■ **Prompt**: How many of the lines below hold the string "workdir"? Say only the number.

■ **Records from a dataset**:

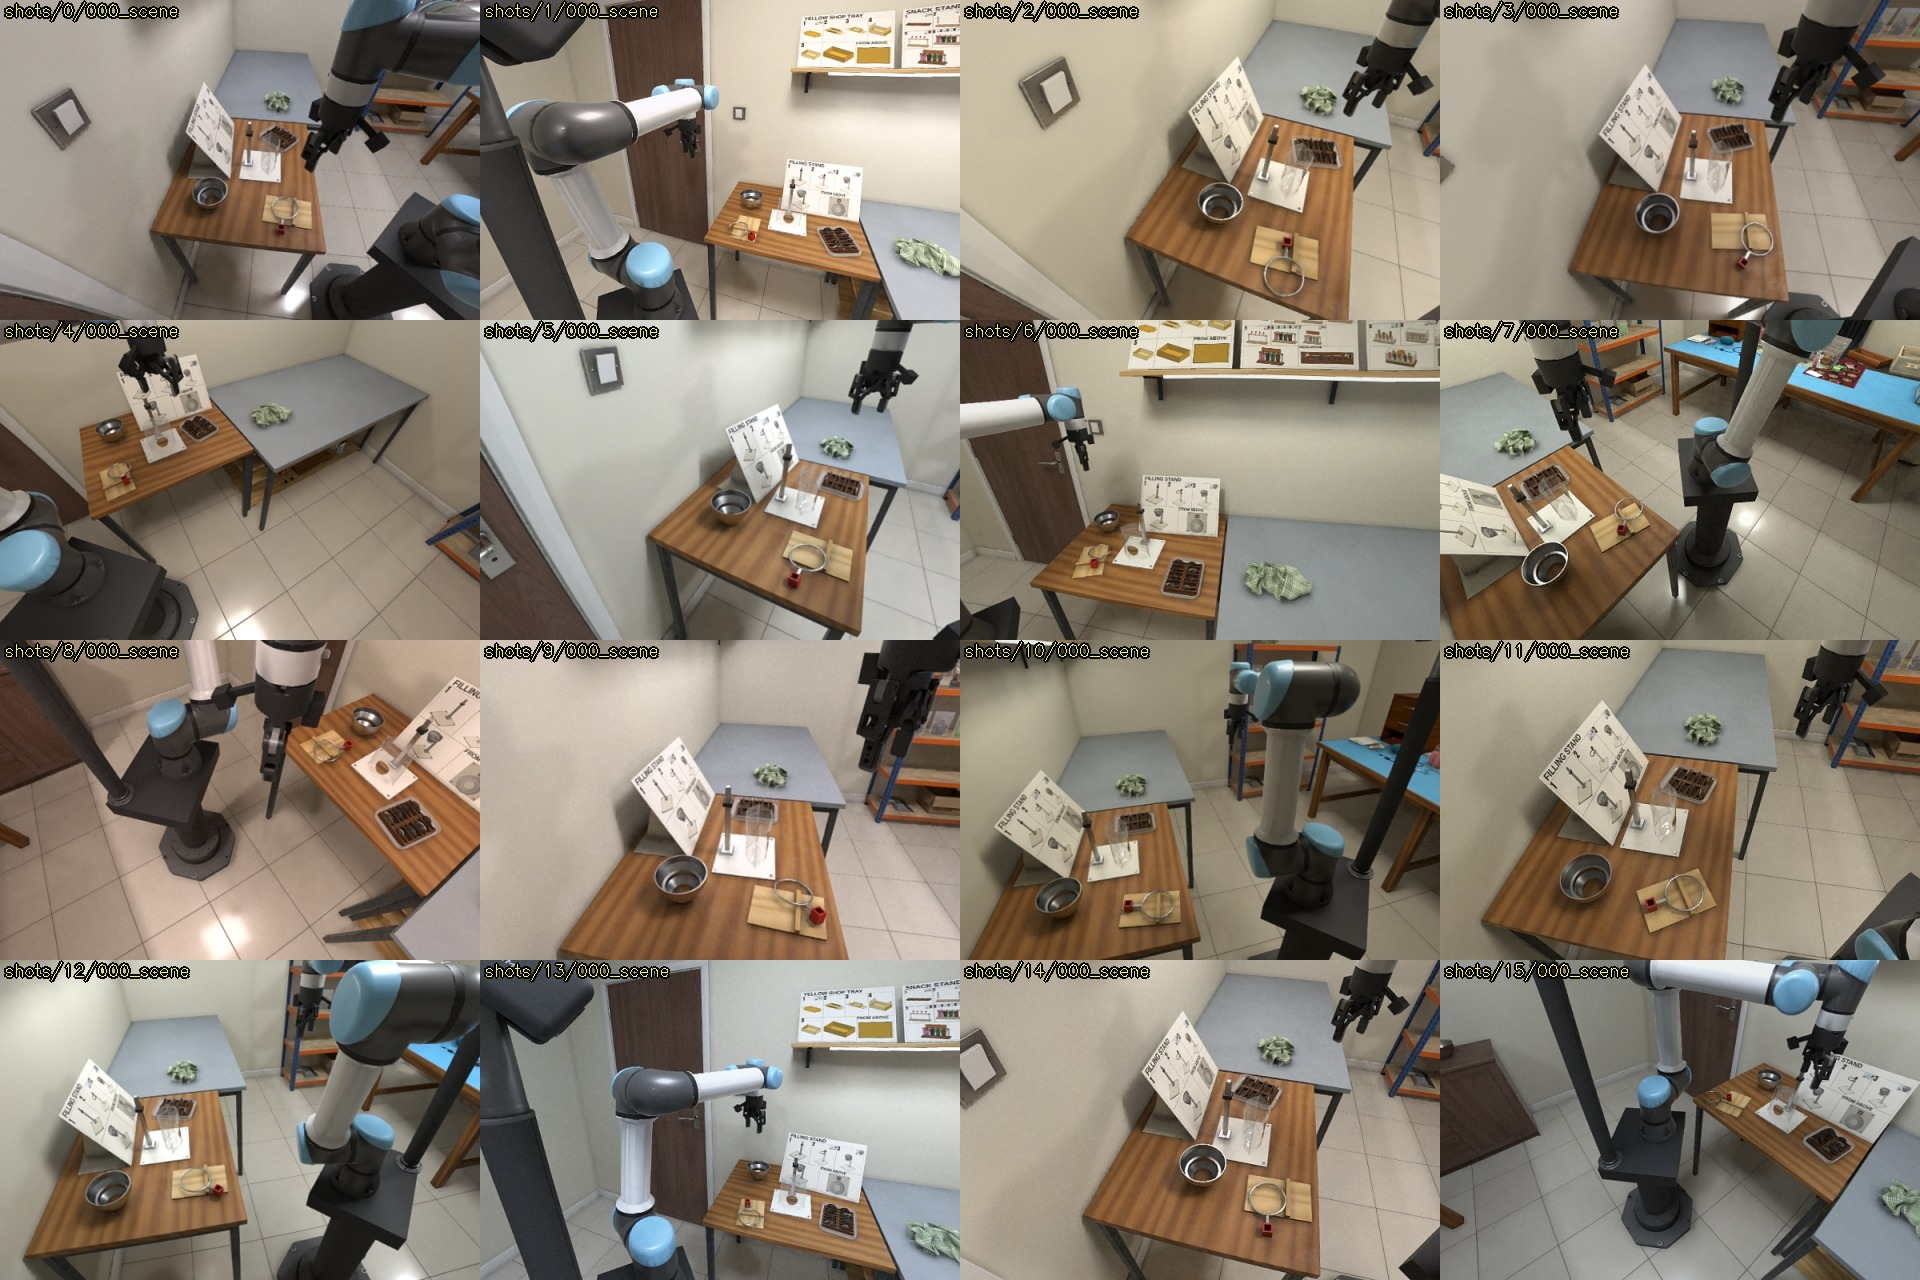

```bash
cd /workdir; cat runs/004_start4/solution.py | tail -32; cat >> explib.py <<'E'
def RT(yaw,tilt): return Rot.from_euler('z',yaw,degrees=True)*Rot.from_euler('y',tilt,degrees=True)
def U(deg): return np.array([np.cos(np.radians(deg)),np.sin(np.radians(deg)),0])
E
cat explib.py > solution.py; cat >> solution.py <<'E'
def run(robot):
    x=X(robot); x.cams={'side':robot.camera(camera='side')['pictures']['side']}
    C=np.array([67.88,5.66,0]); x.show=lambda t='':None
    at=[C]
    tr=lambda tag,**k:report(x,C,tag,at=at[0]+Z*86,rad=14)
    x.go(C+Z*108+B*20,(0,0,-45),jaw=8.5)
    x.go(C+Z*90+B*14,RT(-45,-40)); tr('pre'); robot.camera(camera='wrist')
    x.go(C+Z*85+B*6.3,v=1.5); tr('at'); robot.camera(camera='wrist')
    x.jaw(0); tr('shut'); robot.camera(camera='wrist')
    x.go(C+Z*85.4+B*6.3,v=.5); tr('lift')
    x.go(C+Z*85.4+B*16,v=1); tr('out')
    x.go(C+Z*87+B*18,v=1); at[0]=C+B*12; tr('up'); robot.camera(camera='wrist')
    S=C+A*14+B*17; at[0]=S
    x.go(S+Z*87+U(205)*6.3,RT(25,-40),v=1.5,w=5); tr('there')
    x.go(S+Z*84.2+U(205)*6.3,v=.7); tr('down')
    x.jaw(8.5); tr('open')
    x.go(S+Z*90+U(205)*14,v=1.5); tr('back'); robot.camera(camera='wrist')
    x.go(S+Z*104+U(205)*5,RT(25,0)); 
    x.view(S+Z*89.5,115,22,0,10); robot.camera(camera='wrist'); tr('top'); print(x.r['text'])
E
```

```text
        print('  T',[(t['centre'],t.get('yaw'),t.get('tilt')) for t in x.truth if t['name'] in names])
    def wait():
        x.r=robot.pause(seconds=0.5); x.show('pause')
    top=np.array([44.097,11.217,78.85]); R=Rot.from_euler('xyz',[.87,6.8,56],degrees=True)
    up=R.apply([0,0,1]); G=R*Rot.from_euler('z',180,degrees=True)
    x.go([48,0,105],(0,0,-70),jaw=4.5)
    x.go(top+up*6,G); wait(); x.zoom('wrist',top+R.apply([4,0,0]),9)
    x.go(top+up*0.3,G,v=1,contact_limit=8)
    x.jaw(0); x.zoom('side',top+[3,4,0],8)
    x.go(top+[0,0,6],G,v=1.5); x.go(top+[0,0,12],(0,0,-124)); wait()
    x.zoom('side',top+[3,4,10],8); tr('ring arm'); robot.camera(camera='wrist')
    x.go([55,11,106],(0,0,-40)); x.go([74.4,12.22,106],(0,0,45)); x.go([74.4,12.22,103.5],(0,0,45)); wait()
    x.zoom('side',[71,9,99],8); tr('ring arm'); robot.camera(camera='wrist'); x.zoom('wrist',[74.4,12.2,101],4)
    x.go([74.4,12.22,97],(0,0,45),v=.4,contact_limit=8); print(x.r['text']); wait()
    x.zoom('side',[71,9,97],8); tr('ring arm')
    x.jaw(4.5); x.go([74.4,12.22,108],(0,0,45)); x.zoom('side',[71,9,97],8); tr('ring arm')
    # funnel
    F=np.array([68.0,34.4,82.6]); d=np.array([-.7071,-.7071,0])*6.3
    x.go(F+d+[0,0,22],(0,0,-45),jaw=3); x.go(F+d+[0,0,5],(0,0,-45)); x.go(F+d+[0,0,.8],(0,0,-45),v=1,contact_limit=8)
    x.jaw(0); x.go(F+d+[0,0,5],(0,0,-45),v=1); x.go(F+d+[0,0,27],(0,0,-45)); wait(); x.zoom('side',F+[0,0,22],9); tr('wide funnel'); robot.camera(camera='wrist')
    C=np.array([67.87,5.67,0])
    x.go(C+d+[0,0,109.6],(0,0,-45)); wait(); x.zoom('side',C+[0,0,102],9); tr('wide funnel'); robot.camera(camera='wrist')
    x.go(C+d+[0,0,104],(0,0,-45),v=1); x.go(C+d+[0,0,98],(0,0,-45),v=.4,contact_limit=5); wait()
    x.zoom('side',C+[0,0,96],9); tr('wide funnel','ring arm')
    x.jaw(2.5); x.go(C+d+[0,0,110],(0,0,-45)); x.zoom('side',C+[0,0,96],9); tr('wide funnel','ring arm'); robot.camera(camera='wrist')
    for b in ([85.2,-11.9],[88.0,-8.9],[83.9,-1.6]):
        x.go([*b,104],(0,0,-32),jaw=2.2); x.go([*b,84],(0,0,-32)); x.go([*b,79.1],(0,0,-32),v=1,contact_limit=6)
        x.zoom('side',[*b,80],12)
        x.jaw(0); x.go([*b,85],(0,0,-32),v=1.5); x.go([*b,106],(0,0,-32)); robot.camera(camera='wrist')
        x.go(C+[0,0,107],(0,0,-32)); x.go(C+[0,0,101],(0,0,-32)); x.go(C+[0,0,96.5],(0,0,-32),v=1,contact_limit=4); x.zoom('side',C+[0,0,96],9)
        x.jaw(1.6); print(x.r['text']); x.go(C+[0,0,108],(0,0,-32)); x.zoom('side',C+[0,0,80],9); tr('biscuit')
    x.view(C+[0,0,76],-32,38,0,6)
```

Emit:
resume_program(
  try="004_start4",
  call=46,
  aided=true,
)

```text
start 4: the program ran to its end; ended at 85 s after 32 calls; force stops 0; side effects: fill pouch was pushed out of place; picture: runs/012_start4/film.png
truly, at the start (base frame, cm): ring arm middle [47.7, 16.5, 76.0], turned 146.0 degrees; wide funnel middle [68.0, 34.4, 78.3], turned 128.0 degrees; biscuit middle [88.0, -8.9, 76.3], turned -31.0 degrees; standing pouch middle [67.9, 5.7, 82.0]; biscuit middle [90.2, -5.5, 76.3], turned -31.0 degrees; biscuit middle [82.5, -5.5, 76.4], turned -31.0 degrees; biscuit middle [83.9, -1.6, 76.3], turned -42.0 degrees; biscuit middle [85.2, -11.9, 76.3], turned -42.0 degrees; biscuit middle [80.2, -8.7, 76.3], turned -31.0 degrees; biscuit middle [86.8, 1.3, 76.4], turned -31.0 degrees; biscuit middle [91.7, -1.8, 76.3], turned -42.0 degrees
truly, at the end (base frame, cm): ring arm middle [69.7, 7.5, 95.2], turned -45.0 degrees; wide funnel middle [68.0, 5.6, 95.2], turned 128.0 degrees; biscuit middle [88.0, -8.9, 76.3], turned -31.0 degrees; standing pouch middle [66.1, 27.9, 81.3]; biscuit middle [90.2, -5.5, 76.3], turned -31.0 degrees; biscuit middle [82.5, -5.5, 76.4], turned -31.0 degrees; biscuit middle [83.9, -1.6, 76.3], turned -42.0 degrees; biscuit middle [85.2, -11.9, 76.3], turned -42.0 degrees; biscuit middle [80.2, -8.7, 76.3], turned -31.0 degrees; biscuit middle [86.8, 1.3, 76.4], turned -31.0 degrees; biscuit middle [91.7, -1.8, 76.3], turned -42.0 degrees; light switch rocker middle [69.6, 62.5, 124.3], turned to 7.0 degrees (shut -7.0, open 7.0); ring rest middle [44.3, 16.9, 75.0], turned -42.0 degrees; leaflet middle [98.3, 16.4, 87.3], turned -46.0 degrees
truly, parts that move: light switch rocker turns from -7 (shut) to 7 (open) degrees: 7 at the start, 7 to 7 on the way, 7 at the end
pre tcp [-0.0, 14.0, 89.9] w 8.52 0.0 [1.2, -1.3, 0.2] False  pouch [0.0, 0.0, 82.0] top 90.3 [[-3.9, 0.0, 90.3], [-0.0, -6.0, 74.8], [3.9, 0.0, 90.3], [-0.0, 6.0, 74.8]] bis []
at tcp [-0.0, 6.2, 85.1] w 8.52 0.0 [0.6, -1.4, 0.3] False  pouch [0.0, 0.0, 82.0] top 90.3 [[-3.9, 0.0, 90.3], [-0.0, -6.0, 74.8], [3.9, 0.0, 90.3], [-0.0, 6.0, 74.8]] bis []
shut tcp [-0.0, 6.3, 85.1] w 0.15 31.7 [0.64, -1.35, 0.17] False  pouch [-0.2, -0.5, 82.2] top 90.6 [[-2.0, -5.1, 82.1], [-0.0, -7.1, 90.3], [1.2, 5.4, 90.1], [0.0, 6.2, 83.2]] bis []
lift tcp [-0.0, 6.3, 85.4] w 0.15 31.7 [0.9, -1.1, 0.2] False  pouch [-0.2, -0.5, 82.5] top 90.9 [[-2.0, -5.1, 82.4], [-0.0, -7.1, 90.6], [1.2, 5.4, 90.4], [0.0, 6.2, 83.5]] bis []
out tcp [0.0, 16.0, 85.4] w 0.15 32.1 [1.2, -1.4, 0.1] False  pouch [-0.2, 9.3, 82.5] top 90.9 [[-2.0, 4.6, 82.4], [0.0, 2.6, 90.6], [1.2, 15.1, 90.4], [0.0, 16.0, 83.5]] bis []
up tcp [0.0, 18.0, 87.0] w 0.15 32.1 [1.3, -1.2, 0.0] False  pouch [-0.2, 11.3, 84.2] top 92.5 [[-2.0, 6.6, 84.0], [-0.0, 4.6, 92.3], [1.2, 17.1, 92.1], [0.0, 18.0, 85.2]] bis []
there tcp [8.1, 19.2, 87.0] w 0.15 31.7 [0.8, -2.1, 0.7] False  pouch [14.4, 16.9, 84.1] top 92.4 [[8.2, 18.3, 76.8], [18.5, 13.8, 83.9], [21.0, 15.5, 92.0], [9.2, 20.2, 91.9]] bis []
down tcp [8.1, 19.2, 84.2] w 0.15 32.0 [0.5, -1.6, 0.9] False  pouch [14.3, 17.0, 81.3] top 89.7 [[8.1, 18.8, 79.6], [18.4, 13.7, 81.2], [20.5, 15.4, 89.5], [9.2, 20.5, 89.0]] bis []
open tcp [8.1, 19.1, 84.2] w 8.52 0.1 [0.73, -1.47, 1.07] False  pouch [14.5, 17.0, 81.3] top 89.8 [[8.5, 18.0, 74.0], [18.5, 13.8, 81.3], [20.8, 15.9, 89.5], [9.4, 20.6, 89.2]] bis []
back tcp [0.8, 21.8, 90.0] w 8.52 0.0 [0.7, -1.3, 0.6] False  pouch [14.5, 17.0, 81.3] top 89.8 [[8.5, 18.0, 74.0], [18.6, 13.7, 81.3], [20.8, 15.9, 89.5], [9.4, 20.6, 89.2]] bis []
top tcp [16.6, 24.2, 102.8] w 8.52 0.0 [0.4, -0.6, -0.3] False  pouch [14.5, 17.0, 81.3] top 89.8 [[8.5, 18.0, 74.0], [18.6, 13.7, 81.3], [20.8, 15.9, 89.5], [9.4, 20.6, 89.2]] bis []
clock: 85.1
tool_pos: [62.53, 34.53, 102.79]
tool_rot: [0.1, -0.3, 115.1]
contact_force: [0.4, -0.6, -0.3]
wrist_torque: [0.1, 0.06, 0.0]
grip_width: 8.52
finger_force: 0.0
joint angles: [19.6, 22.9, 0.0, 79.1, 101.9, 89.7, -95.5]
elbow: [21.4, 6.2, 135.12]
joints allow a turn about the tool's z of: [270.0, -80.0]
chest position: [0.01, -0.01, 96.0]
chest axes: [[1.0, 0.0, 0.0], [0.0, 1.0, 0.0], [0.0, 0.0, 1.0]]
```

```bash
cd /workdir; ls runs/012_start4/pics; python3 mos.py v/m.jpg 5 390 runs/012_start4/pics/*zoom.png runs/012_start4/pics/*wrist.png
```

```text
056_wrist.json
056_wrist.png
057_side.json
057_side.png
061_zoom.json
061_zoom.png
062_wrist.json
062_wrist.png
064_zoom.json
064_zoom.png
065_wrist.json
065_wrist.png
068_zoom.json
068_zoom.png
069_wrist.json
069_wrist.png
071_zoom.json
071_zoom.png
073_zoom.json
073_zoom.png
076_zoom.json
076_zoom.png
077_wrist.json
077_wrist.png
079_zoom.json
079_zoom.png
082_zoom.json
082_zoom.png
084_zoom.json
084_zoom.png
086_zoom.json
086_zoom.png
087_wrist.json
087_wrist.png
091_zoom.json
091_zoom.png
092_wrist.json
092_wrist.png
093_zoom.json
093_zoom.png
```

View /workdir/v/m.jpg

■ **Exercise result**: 3